第8話:ハリー、ハリー、ハリー 【考察と実例】

 皆さん、ホラー映画はお好きですか?


「なんだ唐突に?」


 訝しむ方もいらっしゃると思いますが、しばしお付き合いください。


 まちかり、ホラー映画好きです。主人公の身の回りに不可思議な出来事が起こっていき、やがてその元凶が姿を現し主人公を恐怖のどん底に陥れる……この流れが最高です。


 まちかり、ホラー書いてみました。それがカクヨム様で公開している“国土交通省URAサービス”という作品です。どうにもタイトルが悪すぎてPVが伸びてないのが玉に瑕ですが、こちらも公募に出したことがあります。

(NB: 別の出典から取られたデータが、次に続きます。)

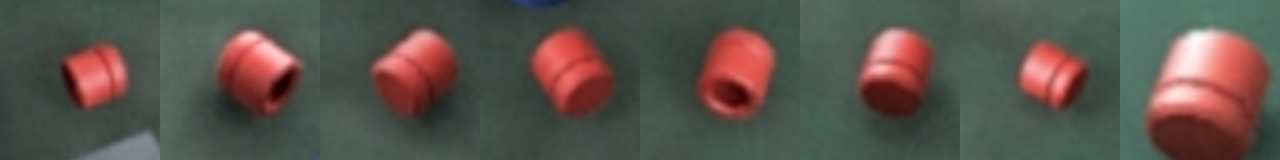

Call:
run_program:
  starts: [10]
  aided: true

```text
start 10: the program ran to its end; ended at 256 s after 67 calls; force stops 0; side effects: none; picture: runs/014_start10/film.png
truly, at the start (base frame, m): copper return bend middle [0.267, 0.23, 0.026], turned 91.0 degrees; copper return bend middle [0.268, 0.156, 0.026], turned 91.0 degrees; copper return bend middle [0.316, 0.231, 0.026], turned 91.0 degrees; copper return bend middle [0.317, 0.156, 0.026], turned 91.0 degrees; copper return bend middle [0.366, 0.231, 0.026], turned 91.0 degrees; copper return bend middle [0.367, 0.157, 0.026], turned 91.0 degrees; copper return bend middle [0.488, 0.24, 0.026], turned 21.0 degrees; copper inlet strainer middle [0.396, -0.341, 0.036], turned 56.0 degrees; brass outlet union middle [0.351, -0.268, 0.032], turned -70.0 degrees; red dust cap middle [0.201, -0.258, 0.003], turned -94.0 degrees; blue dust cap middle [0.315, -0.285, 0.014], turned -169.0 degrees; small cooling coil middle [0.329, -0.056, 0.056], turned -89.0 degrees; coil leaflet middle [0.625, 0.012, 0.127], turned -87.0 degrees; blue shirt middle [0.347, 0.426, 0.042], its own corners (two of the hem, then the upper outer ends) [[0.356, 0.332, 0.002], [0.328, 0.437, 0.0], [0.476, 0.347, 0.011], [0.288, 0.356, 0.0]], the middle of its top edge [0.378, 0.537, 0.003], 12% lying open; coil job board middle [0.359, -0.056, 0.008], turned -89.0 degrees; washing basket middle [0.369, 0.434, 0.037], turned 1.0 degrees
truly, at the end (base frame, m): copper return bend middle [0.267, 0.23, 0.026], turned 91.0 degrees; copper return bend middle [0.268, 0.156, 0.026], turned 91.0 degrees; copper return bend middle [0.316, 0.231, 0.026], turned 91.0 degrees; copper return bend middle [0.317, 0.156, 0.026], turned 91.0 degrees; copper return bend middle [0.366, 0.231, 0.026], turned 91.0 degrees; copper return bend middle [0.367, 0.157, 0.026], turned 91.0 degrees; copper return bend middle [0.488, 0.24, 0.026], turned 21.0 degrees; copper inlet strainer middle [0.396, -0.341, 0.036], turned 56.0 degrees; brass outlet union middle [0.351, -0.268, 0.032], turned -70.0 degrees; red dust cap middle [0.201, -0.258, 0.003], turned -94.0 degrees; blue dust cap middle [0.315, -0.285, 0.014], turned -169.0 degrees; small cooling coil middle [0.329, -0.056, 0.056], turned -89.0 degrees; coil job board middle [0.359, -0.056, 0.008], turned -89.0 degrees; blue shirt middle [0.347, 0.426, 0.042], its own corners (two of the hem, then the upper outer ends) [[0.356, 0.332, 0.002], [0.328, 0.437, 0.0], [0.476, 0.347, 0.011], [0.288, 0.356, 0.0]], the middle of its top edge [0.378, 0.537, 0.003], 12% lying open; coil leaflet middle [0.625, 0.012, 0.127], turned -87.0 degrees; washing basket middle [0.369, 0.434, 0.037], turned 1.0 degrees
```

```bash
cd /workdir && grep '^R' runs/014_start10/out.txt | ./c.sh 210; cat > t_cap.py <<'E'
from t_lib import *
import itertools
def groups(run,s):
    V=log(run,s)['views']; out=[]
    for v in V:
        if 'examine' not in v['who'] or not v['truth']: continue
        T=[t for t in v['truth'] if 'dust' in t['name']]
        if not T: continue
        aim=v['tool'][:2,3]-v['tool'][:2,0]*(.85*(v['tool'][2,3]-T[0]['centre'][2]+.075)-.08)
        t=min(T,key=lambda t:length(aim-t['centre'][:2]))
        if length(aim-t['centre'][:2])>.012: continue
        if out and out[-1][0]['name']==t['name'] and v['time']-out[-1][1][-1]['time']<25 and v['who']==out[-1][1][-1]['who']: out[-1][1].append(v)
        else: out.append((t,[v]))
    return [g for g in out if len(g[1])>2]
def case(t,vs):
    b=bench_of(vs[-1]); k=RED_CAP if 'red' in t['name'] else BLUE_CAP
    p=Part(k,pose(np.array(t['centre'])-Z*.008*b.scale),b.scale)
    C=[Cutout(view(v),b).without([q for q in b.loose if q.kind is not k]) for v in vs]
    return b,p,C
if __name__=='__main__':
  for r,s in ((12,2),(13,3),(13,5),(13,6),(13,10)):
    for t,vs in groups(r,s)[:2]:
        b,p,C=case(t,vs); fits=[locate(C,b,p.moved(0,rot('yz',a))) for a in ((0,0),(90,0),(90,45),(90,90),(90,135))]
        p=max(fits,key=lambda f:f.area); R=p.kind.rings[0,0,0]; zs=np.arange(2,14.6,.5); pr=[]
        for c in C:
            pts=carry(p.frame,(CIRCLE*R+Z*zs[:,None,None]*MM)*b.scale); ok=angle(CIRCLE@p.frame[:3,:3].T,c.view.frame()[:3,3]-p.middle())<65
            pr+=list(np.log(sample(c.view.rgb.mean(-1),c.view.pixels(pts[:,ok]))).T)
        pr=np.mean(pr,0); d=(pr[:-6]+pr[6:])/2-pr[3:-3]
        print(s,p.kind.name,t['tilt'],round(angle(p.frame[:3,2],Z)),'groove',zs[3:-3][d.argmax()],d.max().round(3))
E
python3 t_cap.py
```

 ……もうズタズタにされました、ええ。決して恨んでいるわけではないのですよ、プロからの有難いお言葉ですから。


 講評のまな板に乗ったのが……そう、冒頭のあれです。


“主人公の身の回りに不可思議な出来事が起こっていき、やがてその元凶が姿を現し主人公を恐怖のどん底に陥れる”


 これがまな板の鯉だったのです。


 もうおなじみのG〇文庫様の講評ではこう書かれました。


『前半の描写が細かく、ていねいに書かれていますが、その分幽霊についての話がなかなか進まない印象を受けるので、読者の興味を引くテンポの良い展開にしたり、主人公の説明より幽霊事件に軸を置いた流れにしたりするほうがよいでしょう』


……バッサリ三枚におろされました。


 この作品は引きこもりの主人公が怪異に見舞われ、部屋から一歩も出ないまま解決するというお話でした。ですので主人公の境遇などを分かり易く、事細かに書いたつもりだったのです。しかしライトノベル的には『そんなことより早く話を進めろ』という事案だったのです。


 もうお話の根底から覆っています。改稿なんてものではありません、根本的にお話作らないといけない領域に入っていました。


 得られた教訓は、ライトノベルの世界では事件は早めの段階、しかもなるべく早い段階で起こさないといけないということです。これも編集業界ではテンプレの考え方のようで、X(ツイッター)にこの考えがコメントに載っているのを見ました。


 それ以外の点についてはおおむね良好なコメントを頂きましたが、この“事件は早く起こす”というのはまちかりにとって衝撃でした。


 ただしこれもあくまでラノベに限った話で、すべての作品に通用するとは限りません。いやですよ、すべてのホラー映画で怪異が話の冒頭からバーンと出てくる映画ばかりになったら!


追記:実は同じことを、なろう様で公開している“あなたをおいしくいただきます”でも言われてました。曰く、


『ただ、物語の後半からしか話が展開しないので少々退屈な展開に思えます。謎のレストランの話以外にも前半から触れていったほうが読者を引きつけられるでしょう』


 ほかの公募でも同じように


『敵の姿をもっと早く出して、危機をあおった作りにした方が良いかと思います』


と言われました。


 皆様、前半ですよ。前半。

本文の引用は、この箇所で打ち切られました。